Manouchehri commented 2 months ago
litellm_settings:
  drop_params: True
  cache: True
  cache_params:
    type: s3
    s3_bucket_name: os.environ/CACHING_S3_BUCKET_NAME
    s3_region_name: os.environ/CACHING_AWS_DEFAULT_REGION
    s3_aws_access_key_id: os.environ/CACHING_AWS_ACCESS_KEY_ID
    s3_aws_secret_access_key: os.environ/CACHING_AWS_SECRET_ACCESS_KEY
    s3_endpoint_url: os.environ/CACHING_AWS_ENDPOINT_URL_S3
  failure_callback: ["sentry", "langfuse"]
  num_retries_per_request: 3
  success_callback: ["langfuse", "s3"]
  s3_callback_params:
    s3_bucket_name: os.environ/LOGGING_S3_BUCKET_NAME
    s3_region_name: os.environ/LOGGING_AWS_DEFAULT_REGION
    s3_aws_access_key_id: os.environ/LOGGING_AWS_ACCESS_KEY_ID
    s3_aws_secret_access_key: os.environ/LOGGING_AWS_SECRET_ACCESS_KEY
    s3_endpoint_url: os.environ/LOGGING_AWS_ENDPOINT_URL_S3
  default_team_settings:
    - team_id: david_dev
      success_callback: ["langfuse", "s3"]
      langfuse_secret: os.environ/LANGFUSE_PRIVATE_KEY_DAVID
      langfuse_public_key: os.environ/LANGFUSE_PUBLIC_KEY_DAVID

general_settings: 
  master_key: os.environ/LITELLM_MASTER_KEY
  database_url: os.environ/DATABASE_URL
  database_connection_pool_limit: 1
  disable_spend_logs: True

router_settings:
  routing_strategy: simple-shuffle

environment_variables:

model_list:
  - model_name: gemini-1.5-pro-preview-0409
    litellm_params:
      model: vertex_ai/gemini-1.5-pro-preview-0409
      vertex_project: litellm-epic
      vertex_location: northamerica-northeast1
      max_tokens: 8192

  - model_name: gemini-1.5-pro-preview-0409
    litellm_params:
      model: vertex_ai/gemini-1.5-pro-preview-0409
      vertex_project: litellm-epic
      vertex_location: southamerica-east1
      max_tokens: 8192

I am using a key that belongs to david_dev.
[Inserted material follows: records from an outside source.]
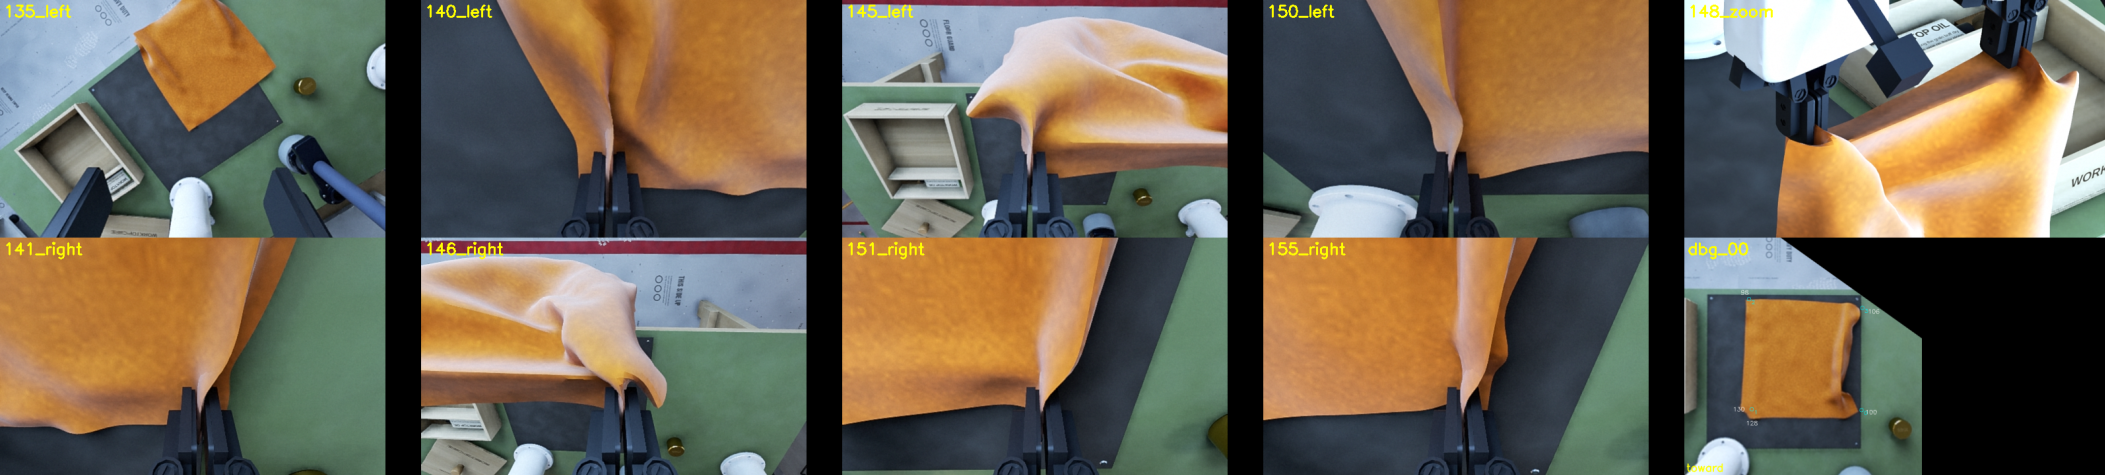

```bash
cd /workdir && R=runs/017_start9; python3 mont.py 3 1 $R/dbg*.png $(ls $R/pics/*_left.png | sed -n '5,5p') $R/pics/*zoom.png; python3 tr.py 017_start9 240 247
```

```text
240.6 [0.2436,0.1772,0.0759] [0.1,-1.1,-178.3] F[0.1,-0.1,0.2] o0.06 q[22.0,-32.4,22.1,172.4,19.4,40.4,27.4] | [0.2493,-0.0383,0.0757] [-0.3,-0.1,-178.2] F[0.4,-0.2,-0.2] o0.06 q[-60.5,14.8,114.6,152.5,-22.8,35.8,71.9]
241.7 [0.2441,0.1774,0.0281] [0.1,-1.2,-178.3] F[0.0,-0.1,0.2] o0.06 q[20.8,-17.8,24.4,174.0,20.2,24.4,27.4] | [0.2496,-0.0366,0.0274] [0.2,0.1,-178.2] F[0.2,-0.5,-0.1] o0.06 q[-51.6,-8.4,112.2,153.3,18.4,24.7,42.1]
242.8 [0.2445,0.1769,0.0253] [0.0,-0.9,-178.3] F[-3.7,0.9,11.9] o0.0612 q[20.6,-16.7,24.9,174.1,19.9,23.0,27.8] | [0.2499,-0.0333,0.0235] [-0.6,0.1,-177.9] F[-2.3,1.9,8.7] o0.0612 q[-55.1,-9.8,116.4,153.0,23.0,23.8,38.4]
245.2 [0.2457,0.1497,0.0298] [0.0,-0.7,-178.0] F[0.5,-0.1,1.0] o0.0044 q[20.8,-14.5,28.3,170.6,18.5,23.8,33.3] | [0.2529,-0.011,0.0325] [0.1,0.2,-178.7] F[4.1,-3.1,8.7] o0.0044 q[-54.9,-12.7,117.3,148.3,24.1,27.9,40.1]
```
krrishdholakia commented 2 months ago

i believe we have some testing on this. will look into this more

krrishdholakia commented 2 months ago

@Manouchehri would help if you could add any bugs you believe we should prioritize to this week's bug bash - https://github.com/BerriAI/litellm/issues/3045

Manouchehri commented 2 months ago

Heading to bed atm, will do tomorrow! Thank you! This one and the s3 team logging are the two highest priorities for me for sure.

Do you want me to maybe create github issue labels for low, medium, high, and critical priorities? That's what my team does for our internal projects. 😀

Manouchehri commented 2 months ago

This is still a bug btw, checked today.